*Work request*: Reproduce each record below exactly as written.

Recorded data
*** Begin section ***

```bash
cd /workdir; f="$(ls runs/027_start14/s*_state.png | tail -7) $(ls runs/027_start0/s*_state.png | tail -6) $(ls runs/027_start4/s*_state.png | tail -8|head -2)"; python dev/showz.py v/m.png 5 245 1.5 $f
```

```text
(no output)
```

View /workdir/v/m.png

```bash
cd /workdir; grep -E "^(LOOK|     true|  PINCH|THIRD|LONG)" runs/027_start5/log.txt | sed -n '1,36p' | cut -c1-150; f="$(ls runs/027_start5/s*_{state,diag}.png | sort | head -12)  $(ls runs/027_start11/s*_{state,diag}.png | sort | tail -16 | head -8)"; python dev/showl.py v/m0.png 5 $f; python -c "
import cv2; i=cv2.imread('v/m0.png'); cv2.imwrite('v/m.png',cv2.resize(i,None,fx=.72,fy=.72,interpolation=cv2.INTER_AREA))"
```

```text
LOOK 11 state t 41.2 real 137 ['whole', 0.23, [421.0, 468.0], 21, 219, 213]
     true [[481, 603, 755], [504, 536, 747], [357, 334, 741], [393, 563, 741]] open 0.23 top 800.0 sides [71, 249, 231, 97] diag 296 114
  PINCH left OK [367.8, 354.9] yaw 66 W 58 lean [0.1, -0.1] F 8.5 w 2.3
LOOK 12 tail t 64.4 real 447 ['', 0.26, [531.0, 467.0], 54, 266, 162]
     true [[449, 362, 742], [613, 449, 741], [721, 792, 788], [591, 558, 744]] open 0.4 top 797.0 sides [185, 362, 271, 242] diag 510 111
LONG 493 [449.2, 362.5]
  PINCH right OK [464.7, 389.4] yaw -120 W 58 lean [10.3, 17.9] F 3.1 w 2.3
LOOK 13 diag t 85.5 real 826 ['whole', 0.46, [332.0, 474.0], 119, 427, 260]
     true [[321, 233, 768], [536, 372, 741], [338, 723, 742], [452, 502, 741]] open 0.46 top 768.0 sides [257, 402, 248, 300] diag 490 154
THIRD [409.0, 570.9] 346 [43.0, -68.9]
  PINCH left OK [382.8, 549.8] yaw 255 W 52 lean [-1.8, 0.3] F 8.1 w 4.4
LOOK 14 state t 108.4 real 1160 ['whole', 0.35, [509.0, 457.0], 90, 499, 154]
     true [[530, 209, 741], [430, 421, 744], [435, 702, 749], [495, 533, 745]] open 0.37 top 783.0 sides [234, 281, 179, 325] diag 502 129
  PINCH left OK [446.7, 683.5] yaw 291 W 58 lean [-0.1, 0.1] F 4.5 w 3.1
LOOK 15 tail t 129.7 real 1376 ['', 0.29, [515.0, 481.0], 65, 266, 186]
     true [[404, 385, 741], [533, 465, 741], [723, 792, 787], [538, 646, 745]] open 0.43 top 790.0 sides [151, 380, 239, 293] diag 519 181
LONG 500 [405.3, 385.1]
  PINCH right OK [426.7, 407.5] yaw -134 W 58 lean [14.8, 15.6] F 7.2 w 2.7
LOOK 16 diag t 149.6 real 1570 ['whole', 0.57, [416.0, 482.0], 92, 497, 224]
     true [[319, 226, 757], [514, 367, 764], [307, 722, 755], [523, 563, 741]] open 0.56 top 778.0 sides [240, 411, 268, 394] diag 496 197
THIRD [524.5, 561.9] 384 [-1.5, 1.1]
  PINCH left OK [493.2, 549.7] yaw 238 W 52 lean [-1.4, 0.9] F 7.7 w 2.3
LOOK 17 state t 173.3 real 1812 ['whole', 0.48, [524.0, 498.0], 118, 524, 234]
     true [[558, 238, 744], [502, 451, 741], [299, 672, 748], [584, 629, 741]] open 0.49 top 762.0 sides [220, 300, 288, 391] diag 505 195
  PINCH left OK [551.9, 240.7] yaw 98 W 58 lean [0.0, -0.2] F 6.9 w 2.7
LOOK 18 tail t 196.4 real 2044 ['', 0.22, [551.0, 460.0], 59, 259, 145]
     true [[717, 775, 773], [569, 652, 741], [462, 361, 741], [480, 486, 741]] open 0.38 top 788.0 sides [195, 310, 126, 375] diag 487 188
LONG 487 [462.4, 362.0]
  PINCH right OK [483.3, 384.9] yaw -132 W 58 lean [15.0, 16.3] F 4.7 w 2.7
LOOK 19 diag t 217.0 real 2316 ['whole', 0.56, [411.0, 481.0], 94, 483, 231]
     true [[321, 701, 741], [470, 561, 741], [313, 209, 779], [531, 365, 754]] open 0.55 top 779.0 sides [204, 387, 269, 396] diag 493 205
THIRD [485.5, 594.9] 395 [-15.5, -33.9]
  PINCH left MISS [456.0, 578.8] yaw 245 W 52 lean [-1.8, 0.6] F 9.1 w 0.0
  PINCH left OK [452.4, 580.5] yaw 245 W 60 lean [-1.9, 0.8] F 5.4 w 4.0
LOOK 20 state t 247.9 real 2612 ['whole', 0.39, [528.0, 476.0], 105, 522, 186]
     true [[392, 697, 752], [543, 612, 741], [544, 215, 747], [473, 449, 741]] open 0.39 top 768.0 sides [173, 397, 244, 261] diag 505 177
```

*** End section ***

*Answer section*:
```bash
cd /workdir; f="$(ls runs/027_start14/s*_state.png | tail -7) $(ls runs/027_start0/s*_state.png | tail -6) $(ls runs/027_start4/s*_state.png | tail -8|head -2)"; python dev/showz.py v/m.png 5 245 1.5 $f
```

```text
(no output)
```

View /workdir/v/m.png

```bash
cd /workdir; grep -E "^(LOOK|     true|  PINCH|THIRD|LONG)" runs/027_start5/log.txt | sed -n '1,36p' | cut -c1-150; f="$(ls runs/027_start5/s*_{state,diag}.png | sort | head -12)  $(ls runs/027_start11/s*_{state,diag}.png | sort | tail -16 | head -8)"; python dev/showl.py v/m0.png 5 $f; python -c "
import cv2; i=cv2.imread('v/m0.png'); cv2.imwrite('v/m.png',cv2.resize(i,None,fx=.72,fy=.72,interpolation=cv2.INTER_AREA))"
```

```text
LOOK 11 state t 41.2 real 137 ['whole', 0.23, [421.0, 468.0], 21, 219, 213]
     true [[481, 603, 755], [504, 536, 747], [357, 334, 741], [393, 563, 741]] open 0.23 top 800.0 sides [71, 249, 231, 97] diag 296 114
  PINCH left OK [367.8, 354.9] yaw 66 W 58 lean [0.1, -0.1] F 8.5 w 2.3
LOOK 12 tail t 64.4 real 447 ['', 0.26, [531.0, 467.0], 54, 266, 162]
     true [[449, 362, 742], [613, 449, 741], [721, 792, 788], [591, 558, 744]] open 0.4 top 797.0 sides [185, 362, 271, 242] diag 510 111
LONG 493 [449.2, 362.5]
  PINCH right OK [464.7, 389.4] yaw -120 W 58 lean [10.3, 17.9] F 3.1 w 2.3
LOOK 13 diag t 85.5 real 826 ['whole', 0.46, [332.0, 474.0], 119, 427, 260]
     true [[321, 233, 768], [536, 372, 741], [338, 723, 742], [452, 502, 741]] open 0.46 top 768.0 sides [257, 402, 248, 300] diag 490 154
THIRD [409.0, 570.9] 346 [43.0, -68.9]
  PINCH left OK [382.8, 549.8] yaw 255 W 52 lean [-1.8, 0.3] F 8.1 w 4.4
LOOK 14 state t 108.4 real 1160 ['whole', 0.35, [509.0, 457.0], 90, 499, 154]
     true [[530, 209, 741], [430, 421, 744], [435, 702, 749], [495, 533, 745]] open 0.37 top 783.0 sides [234, 281, 179, 325] diag 502 129
  PINCH left OK [446.7, 683.5] yaw 291 W 58 lean [-0.1, 0.1] F 4.5 w 3.1
LOOK 15 tail t 129.7 real 1376 ['', 0.29, [515.0, 481.0], 65, 266, 186]
     true [[404, 385, 741], [533, 465, 741], [723, 792, 787], [538, 646, 745]] open 0.43 top 790.0 sides [151, 380, 239, 293] diag 519 181
LONG 500 [405.3, 385.1]
  PINCH right OK [426.7, 407.5] yaw -134 W 58 lean [14.8, 15.6] F 7.2 w 2.7
LOOK 16 diag t 149.6 real 1570 ['whole', 0.57, [416.0, 482.0], 92, 497, 224]
     true [[319, 226, 757], [514, 367, 764], [307, 722, 755], [523, 563, 741]] open 0.56 top 778.0 sides [240, 411, 268, 394] diag 496 197
THIRD [524.5, 561.9] 384 [-1.5, 1.1]
  PINCH left OK [493.2, 549.7] yaw 238 W 52 lean [-1.4, 0.9] F 7.7 w 2.3
LOOK 17 state t 173.3 real 1812 ['whole', 0.48, [524.0, 498.0], 118, 524, 234]
     true [[558, 238, 744], [502, 451, 741], [299, 672, 748], [584, 629, 741]] open 0.49 top 762.0 sides [220, 300, 288, 391] diag 505 195
  PINCH left OK [551.9, 240.7] yaw 98 W 58 lean [0.0, -0.2] F 6.9 w 2.7
LOOK 18 tail t 196.4 real 2044 ['', 0.22, [551.0, 460.0], 59, 259, 145]
     true [[717, 775, 773], [569, 652, 741], [462, 361, 741], [480, 486, 741]] open 0.38 top 788.0 sides [195, 310, 126, 375] diag 487 188
LONG 487 [462.4, 362.0]
  PINCH right OK [483.3, 384.9] yaw -132 W 58 lean [15.0, 16.3] F 4.7 w 2.7
LOOK 19 diag t 217.0 real 2316 ['whole', 0.56, [411.0, 481.0], 94, 483, 231]
     true [[321, 701, 741], [470, 561, 741], [313, 209, 779], [531, 365, 754]] open 0.55 top 779.0 sides [204, 387, 269, 396] diag 493 205
THIRD [485.5, 594.9] 395 [-15.5, -33.9]
  PINCH left MISS [456.0, 578.8] yaw 245 W 52 lean [-1.8, 0.6] F 9.1 w 0.0
  PINCH left OK [452.4, 580.5] yaw 245 W 60 lean [-1.9, 0.8] F 5.4 w 4.0
LOOK 20 state t 247.9 real 2612 ['whole', 0.39, [528.0, 476.0], 105, 522, 186]
     true [[392, 697, 752], [543, 612, 741], [544, 215, 747], [473, 449, 741]] open 0.39 top 768.0 sides [173, 397, 244, 261] diag 505 177
```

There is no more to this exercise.